There are four subtypes of primary synovial sarcoma of the lung: monophasic fibrous (spindle), monophasic epithelial, biphasic and poorly differentiated, Monophasic is most common.

The differential diagnosis includes the fibrous pleural tumor, sarcomatoid subtype of malignant pleural mesothelioma, spindle cell carcinoma, and malignant peripheral nerve sheath tumor [10].

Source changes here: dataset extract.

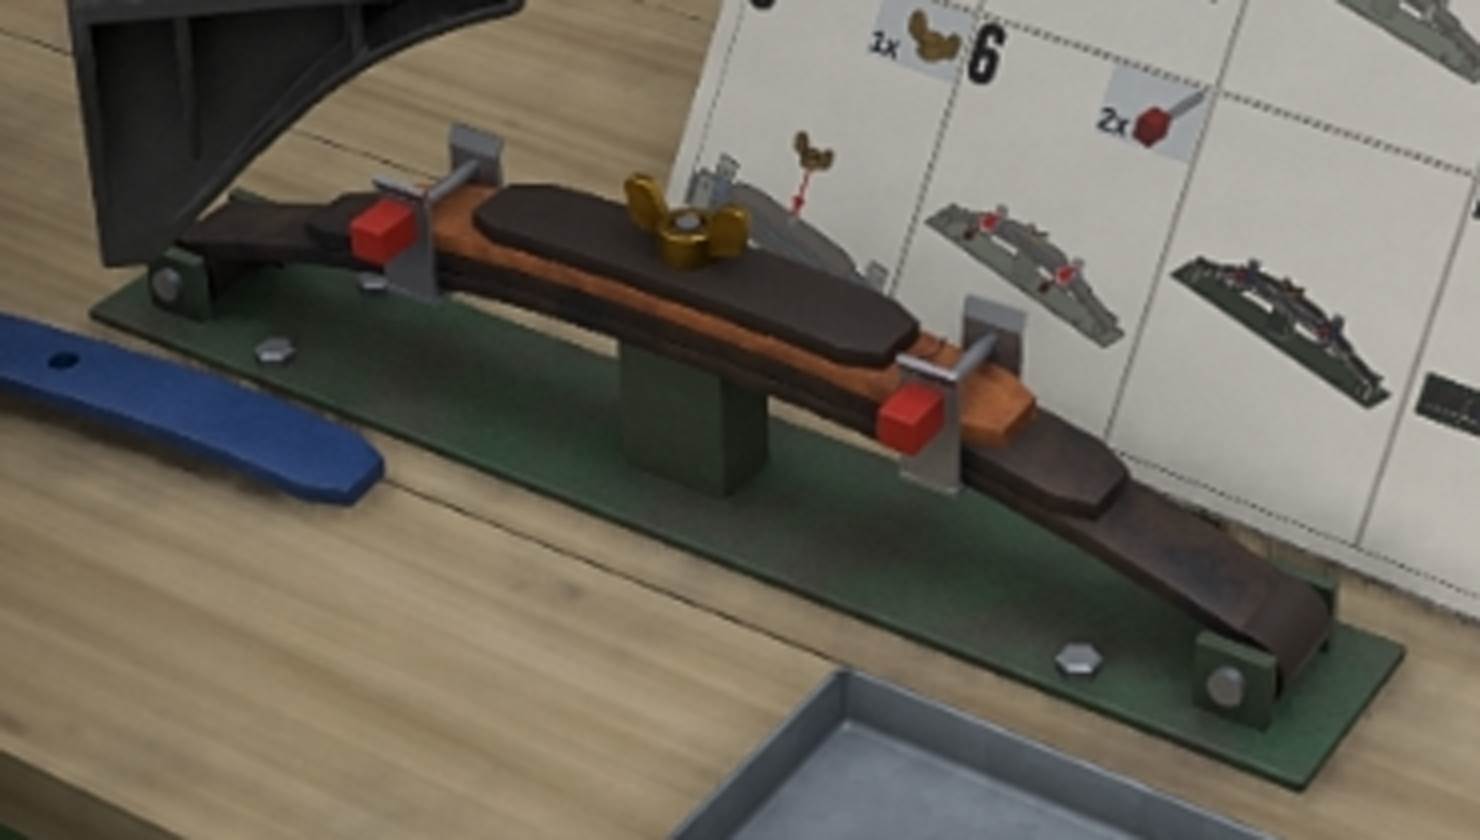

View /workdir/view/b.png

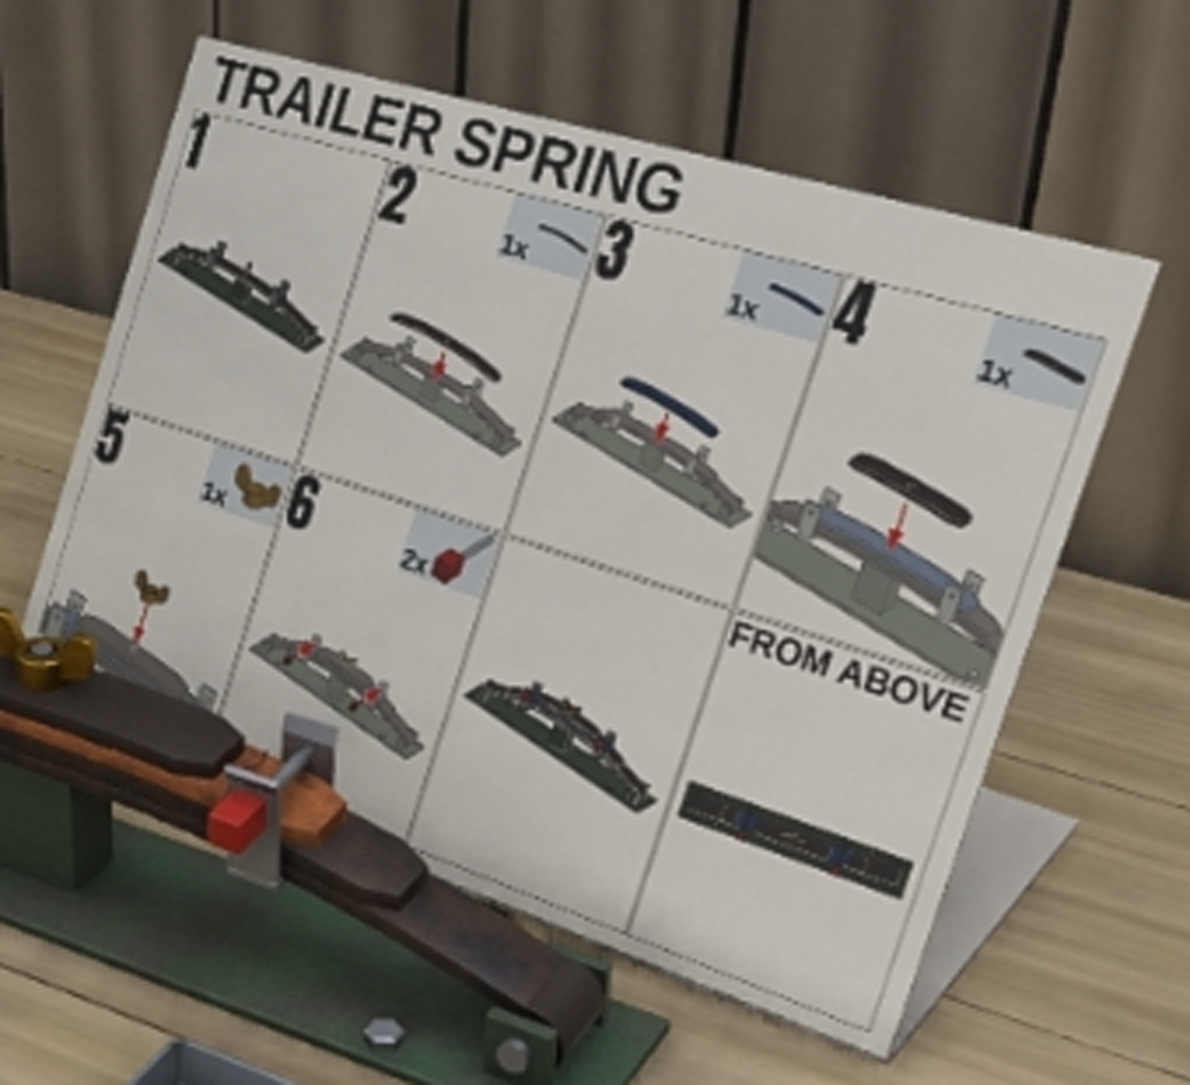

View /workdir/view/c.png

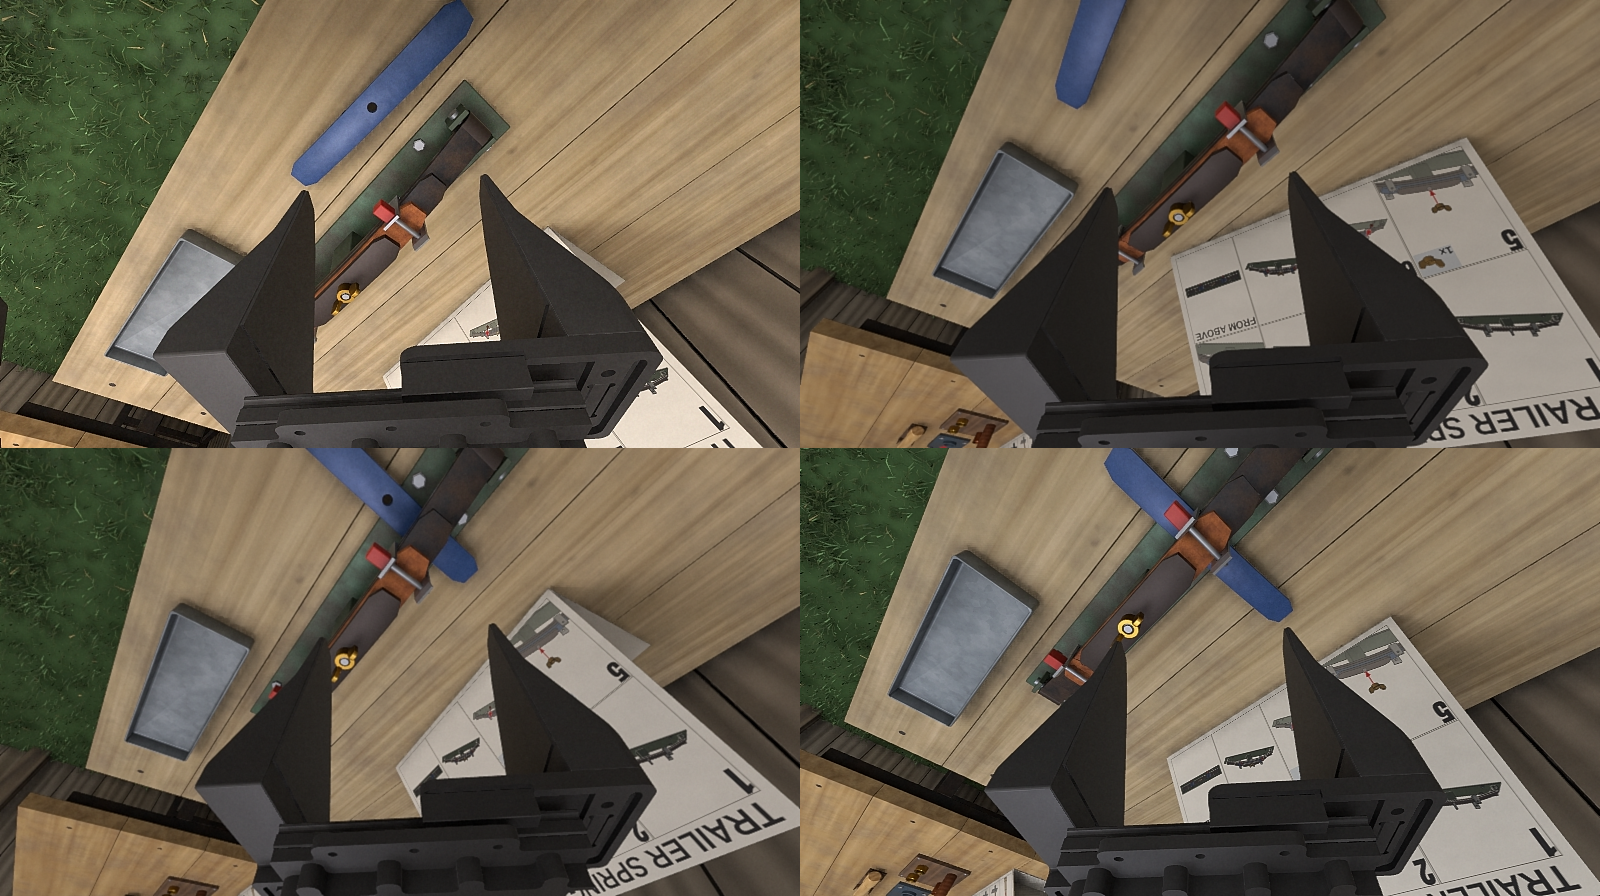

Complete surgical resection is strongly suggested [11].The surgical principle is resection of the tumor with dissection of adjacent tissue planes. Adjuvant radiation therapy is used in patients with tumors >5 cm in size. Chemotherapy in patients with primary disease has been controversial.

The 5-year survival rate is more than 50%. The prognostic factors including gender (male) [12] age (>25 years), size (>5 cm), margin, mitotic activity (>10/10 HPF), bone or neurovascular invasion, histological subtype (monophasic), p53 over expression, Ki67 proliferative index, SYT-SSX fusion type, incomplete resection. For this case, the left lower lobe was completely resected and no lymph node metastasis was observed. So the prognosis is good.

In summary, although synovial sarcoma tends to be aggressive and its progression is very rapid, it can be cured through surgery. It is necessary to have a follow-up for this case.

The authors declare that they have no conflict of interests.